Desdobramento é o desprendimento parcial do Espírito, do corpo físico, que se efetua durante o sono: artificial ou natural. O desdobramento pode ser consciente, semi-consciente, inconsciente e psíquico. No sono natural, o deslocamento é espontâneo e procura seus afins. Muitas vezes fica ensimesmado sobre si mesmo. Por isso, diz-se que o criminoso sempre volta ao lugar do crime. No sono artificial, desloca-se sob a ordem do hipnotizador, mas permanece ligado ao corpo somático por fio tenuíssimo.

Alexandre Aksakof, professor da Academia de Leipzig e fundador, em 1874, da revista "Psychische Studien" (Estudos Psíquicos), na Alemanha, foi quem dividiu o desdobramento em consciente, semi-consciente, inconsciente e psíquico. Quis nos mostrar o que o agente viu e ouviu em sua saída e volta ao corpo físico. Em se tratando do desdobramento psíquico, diz que é o mesmo que bilocação, o próprio desdobramento e a ubiquidade.

O desdobramento é um fenômeno anímico. Pode, porém, tornar-se mediúnico. Isso se dá quando o médium (desdobrado) recebe a comunicação de algum Espírito. Nesse caso, ele se torna intermediário, ou seja, médium. Por este fenômeno, o médium pode entrar em contato com Espíritos e ajudá-los. Em um trabalho de desobsessão, o médium pode se desdobrar e entrar em contato com o Espírito; depois, trazê-lo para ser doutrinado. 

Quando adormecemos, o nosso espírito de desliga parcialmente do corpo físico (desdobramento). Há necessidade de bem prepararmos esse momento, para que ele vá a lugares em que possa receber lições dos mentores espirituais. Por isso, uma prece, a leitura de uma página do Evangelho ou outras induções salutares são sempre bem-vindas, pois levamos conosco as últimas impressões do dia. Sendo boas, levar-nos-ão aos bons lugares.

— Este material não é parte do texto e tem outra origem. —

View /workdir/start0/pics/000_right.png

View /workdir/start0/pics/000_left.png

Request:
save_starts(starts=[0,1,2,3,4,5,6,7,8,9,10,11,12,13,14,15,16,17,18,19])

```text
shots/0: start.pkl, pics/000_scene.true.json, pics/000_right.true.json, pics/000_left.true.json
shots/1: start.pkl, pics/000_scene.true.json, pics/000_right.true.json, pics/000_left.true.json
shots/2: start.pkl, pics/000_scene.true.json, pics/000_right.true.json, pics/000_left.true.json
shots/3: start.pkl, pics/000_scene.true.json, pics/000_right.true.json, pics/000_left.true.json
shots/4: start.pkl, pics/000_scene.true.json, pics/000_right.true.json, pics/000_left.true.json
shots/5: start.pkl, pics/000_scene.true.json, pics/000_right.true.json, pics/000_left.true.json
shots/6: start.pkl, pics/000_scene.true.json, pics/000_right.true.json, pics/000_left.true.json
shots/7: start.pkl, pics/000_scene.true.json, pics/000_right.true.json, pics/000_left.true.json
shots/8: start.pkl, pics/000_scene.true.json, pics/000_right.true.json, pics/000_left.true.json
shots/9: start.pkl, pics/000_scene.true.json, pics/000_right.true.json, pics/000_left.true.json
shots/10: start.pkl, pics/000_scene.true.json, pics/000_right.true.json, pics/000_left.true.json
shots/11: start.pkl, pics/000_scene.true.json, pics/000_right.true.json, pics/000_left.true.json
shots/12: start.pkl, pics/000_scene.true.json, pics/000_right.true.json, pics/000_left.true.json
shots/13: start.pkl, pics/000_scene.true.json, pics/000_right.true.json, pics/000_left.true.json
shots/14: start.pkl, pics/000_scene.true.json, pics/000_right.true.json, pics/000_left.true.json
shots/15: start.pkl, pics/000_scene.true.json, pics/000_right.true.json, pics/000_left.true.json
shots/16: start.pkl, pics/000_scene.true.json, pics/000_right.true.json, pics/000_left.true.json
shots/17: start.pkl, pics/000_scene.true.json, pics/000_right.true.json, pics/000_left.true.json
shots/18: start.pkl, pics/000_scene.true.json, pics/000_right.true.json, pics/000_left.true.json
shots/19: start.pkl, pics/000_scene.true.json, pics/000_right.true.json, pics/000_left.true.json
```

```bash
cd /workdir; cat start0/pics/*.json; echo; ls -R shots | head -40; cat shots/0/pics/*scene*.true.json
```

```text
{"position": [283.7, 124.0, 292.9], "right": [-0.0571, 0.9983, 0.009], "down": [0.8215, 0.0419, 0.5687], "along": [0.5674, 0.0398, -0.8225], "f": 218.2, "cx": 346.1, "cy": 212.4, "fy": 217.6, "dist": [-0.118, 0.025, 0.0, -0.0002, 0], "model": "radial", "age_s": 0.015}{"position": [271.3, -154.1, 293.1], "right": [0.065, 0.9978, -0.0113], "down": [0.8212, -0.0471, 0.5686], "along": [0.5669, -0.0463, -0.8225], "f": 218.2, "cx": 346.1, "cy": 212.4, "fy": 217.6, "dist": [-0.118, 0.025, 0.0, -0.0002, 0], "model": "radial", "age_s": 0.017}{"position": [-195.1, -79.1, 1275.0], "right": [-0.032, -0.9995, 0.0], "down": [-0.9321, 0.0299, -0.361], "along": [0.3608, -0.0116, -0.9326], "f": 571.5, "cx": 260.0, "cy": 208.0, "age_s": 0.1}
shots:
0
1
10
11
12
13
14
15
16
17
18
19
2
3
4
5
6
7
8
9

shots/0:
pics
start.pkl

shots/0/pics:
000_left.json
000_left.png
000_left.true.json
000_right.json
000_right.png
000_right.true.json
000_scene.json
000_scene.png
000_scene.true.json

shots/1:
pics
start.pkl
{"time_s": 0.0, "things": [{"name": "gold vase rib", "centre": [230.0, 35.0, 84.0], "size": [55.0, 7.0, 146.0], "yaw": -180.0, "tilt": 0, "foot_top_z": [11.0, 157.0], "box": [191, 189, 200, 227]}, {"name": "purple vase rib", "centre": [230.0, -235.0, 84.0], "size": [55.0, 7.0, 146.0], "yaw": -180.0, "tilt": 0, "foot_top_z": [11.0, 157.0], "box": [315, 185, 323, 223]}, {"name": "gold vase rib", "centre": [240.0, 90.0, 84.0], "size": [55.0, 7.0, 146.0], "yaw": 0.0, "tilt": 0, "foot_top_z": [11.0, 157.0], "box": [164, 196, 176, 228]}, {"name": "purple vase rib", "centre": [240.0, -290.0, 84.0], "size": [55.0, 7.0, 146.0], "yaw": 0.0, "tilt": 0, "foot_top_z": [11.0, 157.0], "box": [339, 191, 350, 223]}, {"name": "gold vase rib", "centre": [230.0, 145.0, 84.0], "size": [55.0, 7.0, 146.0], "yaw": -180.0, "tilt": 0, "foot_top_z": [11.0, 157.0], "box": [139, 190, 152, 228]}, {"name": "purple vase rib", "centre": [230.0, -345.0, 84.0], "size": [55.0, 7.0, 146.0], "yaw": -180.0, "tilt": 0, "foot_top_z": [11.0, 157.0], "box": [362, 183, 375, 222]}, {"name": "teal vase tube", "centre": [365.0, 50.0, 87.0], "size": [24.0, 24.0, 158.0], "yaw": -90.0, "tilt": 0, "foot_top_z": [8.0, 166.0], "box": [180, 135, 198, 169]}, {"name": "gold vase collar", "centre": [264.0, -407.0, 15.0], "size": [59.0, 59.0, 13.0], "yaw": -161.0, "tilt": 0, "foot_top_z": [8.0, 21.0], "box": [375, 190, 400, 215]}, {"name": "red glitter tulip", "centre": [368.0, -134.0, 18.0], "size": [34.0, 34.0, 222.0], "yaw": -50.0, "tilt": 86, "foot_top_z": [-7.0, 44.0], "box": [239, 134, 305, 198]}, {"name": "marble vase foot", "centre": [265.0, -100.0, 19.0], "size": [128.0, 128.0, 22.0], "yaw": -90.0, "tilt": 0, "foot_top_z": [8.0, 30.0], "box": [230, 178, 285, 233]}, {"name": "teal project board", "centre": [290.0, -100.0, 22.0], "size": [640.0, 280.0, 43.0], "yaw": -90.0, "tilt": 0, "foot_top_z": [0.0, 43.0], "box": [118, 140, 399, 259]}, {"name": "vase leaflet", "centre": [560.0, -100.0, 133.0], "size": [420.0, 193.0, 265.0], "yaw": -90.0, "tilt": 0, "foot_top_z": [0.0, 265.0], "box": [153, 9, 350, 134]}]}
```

Como poderíamos direcionar um exercício de desdobramento? Primeiramente, relaxamento e apassivação do agente. Posteriormente, pode-se propor ao agente deslocar-se até o teto da sala. Em outra ocasião, deixar algum objeto (livro, por exemplo) em outra sala. Pedir para o agente se deslocar até lá e descrever o que viu.

Na literatura espiritualista, há diversos termos que expressam o desdobramento: corpo astral, projeção astral, experiência fora do corpo e experiência de quase-morte. Todos esses termos caracterizam um estado alterado de consciência.

Fonte de Consulta

(1) PAULA, J. T. Dicionário Enciclopédico Ilustrado de Espiritismo, Metapsíquica e Parapsicologia. 3. ed. São Paulo: Bels, 1976.

(2) XAVIER, F. C. Mecanismos da Mediunidade, pelo Espírito André Luiz. 8. ed. Rio de Janeiro: FEB, 1977, cap. XXI.